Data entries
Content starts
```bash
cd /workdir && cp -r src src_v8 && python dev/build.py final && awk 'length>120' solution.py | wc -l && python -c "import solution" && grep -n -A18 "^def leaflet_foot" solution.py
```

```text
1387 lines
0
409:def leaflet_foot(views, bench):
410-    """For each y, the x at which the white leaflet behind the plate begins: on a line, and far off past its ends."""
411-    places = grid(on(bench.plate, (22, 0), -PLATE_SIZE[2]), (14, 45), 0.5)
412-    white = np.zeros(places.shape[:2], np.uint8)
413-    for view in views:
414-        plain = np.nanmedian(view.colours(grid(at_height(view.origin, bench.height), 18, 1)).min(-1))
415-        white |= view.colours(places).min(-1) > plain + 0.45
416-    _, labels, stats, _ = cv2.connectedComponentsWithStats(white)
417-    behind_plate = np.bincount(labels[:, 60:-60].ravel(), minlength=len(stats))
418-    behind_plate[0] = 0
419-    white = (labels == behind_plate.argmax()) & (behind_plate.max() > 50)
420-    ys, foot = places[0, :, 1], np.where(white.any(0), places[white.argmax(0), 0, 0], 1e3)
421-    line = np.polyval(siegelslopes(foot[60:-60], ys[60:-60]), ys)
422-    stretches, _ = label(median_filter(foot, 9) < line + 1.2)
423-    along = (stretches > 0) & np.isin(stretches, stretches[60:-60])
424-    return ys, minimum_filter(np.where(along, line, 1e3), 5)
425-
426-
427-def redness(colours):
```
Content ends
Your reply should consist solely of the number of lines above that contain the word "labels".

3